Spirit of Aqsa- Ketegangan internal Israel mencapai puncaknya di tengah tuduhan yang saling dilontarkan mengenai cara pemerintah dan militer menangani perang di Gaza.
Mantan Perdana Menteri Israel, Ehud Olmert, menuduh Perdana Menteri Benjamin Netanyahu melakukan pengkhianatan karena memperpanjang perang di Gaza tanpa batas waktu yang jelas. Dia menuntut Netanyahu dilengserkan dari pemerintahan.
Dalam sebuah artikel di surat kabar Haaretz, Olmert menuduh Netanyahu sengaja memperpanjang perang dengan kelompok-kelompok perlawanan Palestina untuk memperpanjang konflik tanpa menentukan tujuan akhir yang jelas.
Olmert juga menuduh Netanyahu berniat memperluas perang dan memulai konfrontasi militer langsung dengan Hezbollah di utara, daripada mencapai kesepakatan dengan pemerintah Lebanon untuk mengakhiri konflik saat ini.

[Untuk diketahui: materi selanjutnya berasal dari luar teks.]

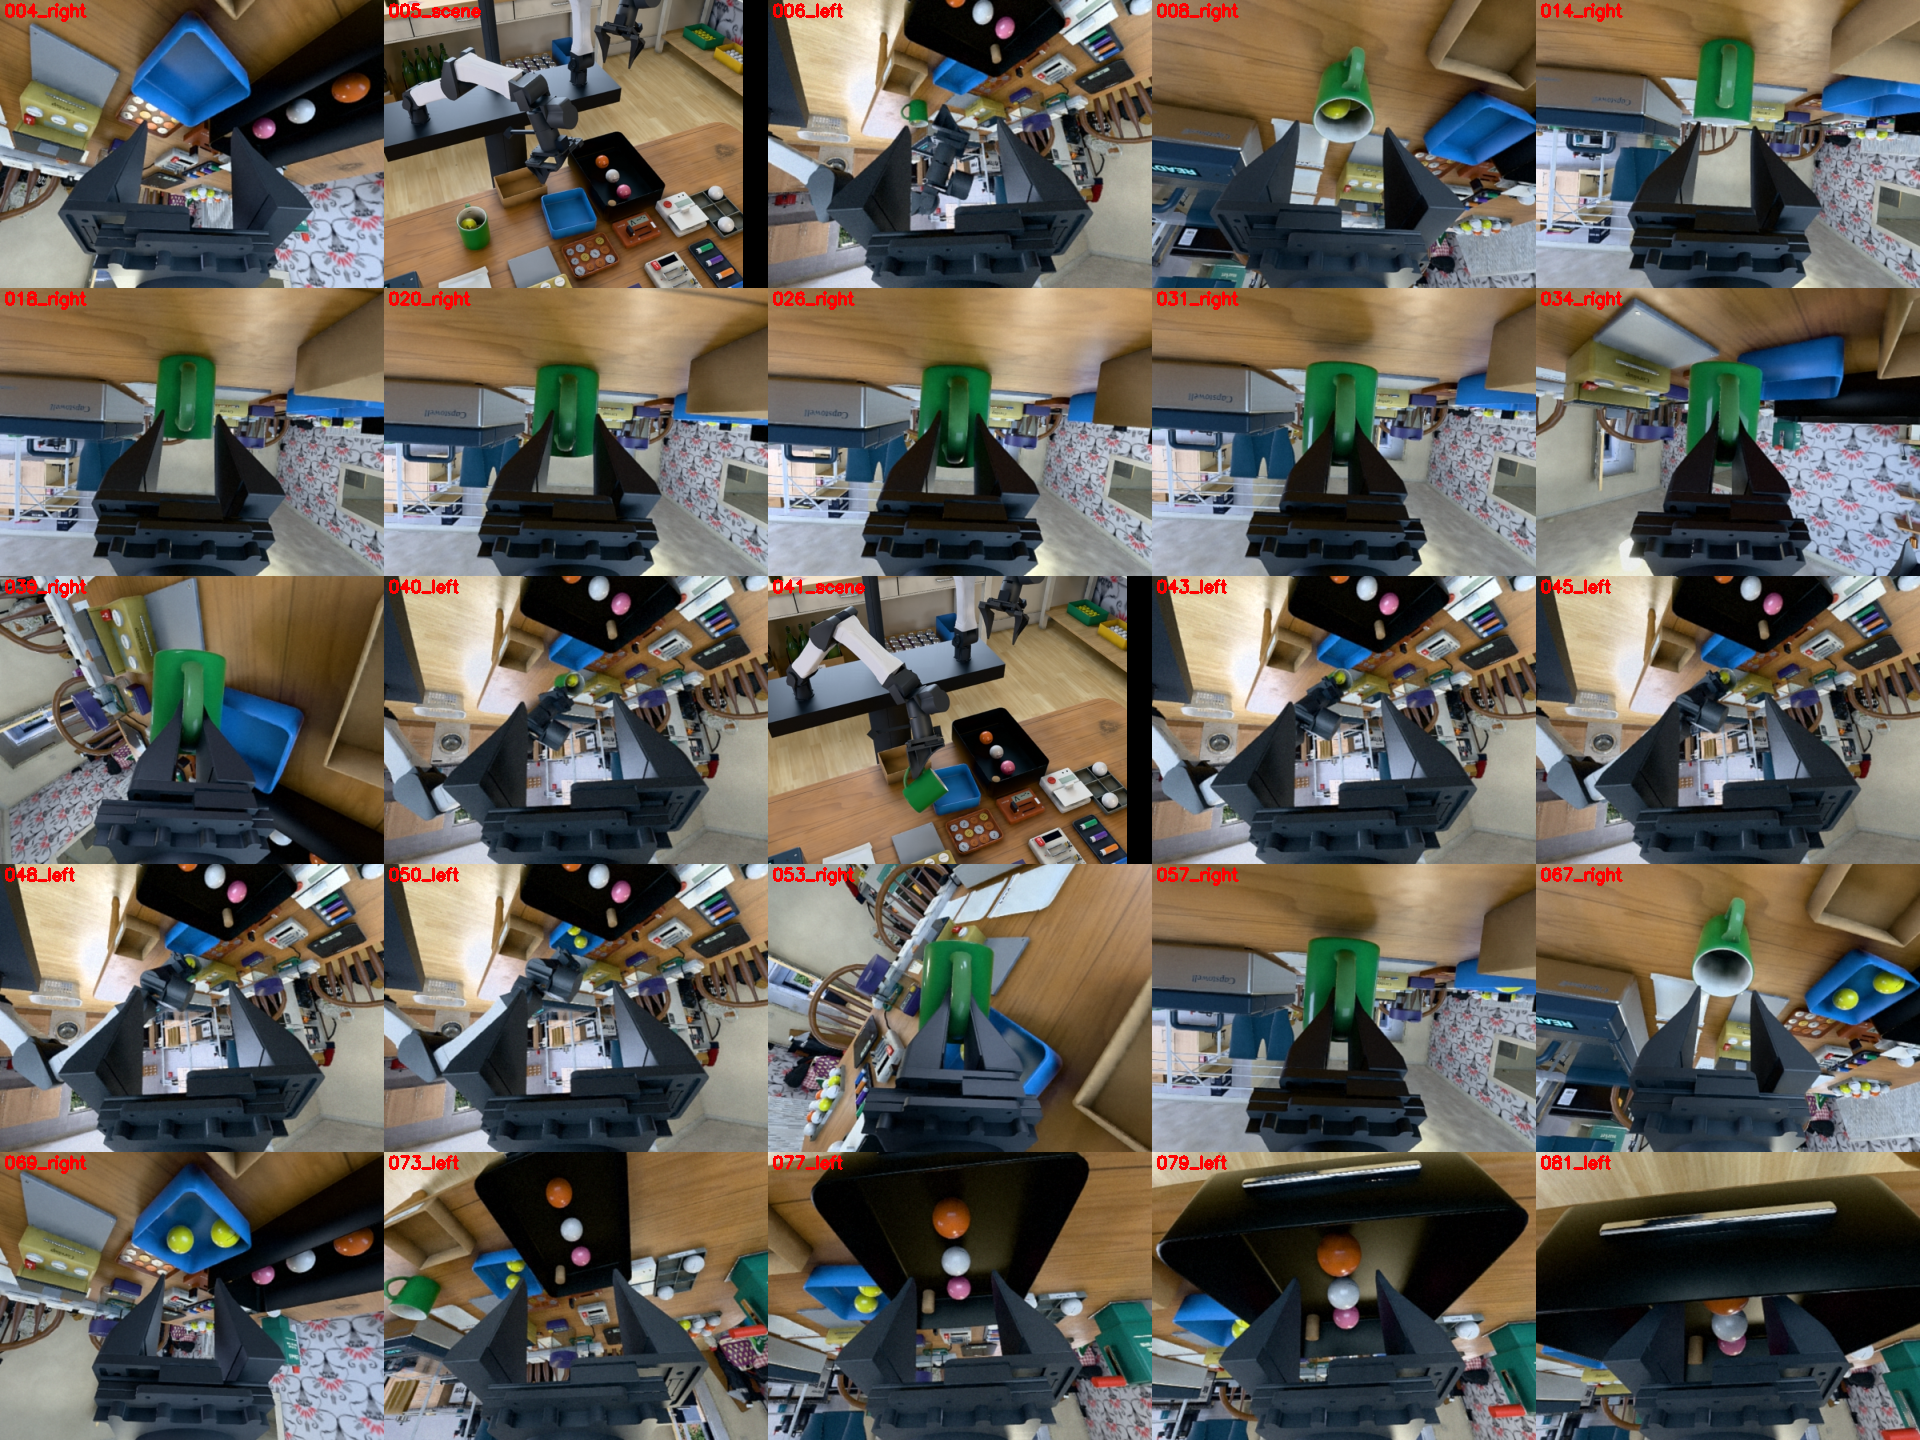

Selain itu, di Tepi Barat, Olmert menuduh Netanyahu sengaja memicu “kekerasan” berskala besar.
Olmert menuding Netanyahu sengaja meninggalkan sandera Israel yang masih ditahan oleh Hamas dan menyebarkan kebencian serta merusak kepercayaan publik terhadap para pemimpin militer. Menurutnya, Netanyahu mempertaruhkan nyawa tentara setiap hari karena menolak menentukan tujuan perang atau membahas bagaimana mengelola Gaza dan Tepi Barat setelah pertempuran berakhir.
Lebih lanjut, Olmert menuduh Netanyahu sengaja merusak aliansi politik, keamanan, dan militer antara Tel Aviv dan Amerika Serikat. Menurut Olmert, setiap hari Netanyahu tetap berkuasa merupakan ancaman nyata bagi masa depan dan keberadaan Israel. Olmert menyatakan bahwa Netanyahu menginginkan perang tanpa akhir yang melemahkan hubungan Israel dengan tetangganya dan Amerika Serikat, serta ingin menghancurkan negara tersebut.
Dalam konteks yang terkait, Sara Netanyahu, istri Benjamin Netanyahu, menuduh militer Israel merencanakan kudeta militer terhadap suaminya setelah Netanyahu menuduh kekuatan kiri menghasut pembunuhannya.
Sara Netanyahu membuat tuduhan ini dalam pertemuan dengan beberapa perwakilan keluarga sandera Israel yang ditahan oleh Hamas, seperti yang diungkapkan dalam sebuah laporan di Haaretz. Ia menyatakan ketidakpercayaannya terhadap para pemimpin militer Israel, menuduh mereka menyebarkan berita palsu tentang suaminya secara sistematis.
Komentar Sara dianggap serius, terutama setelah putranya, Yair Netanyahu, membagikan postingan di media sosial yang menuduh pemimpin militer merencanakan kudeta militer terhadap ayahnya untuk menutupi kegagalan mereka dalam menghadapi peristiwa 7 Oktober. Tuduhan tersebut ditujukan kepada Kepala Staf Militer, Herzl Halevi, Kepala Intelijen Militer, Aharon Haliva, dan Kepala Intelijen Shin Bet, Ronen Bar.
Meskipun juru bicara Netanyahu menyangkal pernyataan Sara, media Israel tetap menyoroti hal ini. Media tersebut menyebutkan bahwa Netanyahu mencoba tampil sebagai korban untuk mengurangi penolakan publik yang luas terhadap dirinya. Survei menunjukkan bahwa jika pemilu diadakan hari ini, Netanyahu kemungkinan besar akan kalah, dan upayanya untuk tampil sebagai pemimpin kuat yang mampu mengalahkan Hamas tidak meyakinkan publik.
Pada Ahad, Netanyahu mengungkapkan kekhawatirannya atas keselamatan dirinya, anak-anaknya, dan istrinya. Badan keamanan Shin Bet meminta agar mereka dibebaskan dari tugas melindungi putranya, Yair, yang telah berada di Miami, AS selama setahun.
Menurut laporan media Israel, Netanyahu terdengar berteriak marah: “Mereka mengejar anak saya dari satu tempat ke tempat lain, mereka ingin membunuhnya, dan pada saat yang sama, Shin Bet memutuskan untuk menghentikan perlindungan.”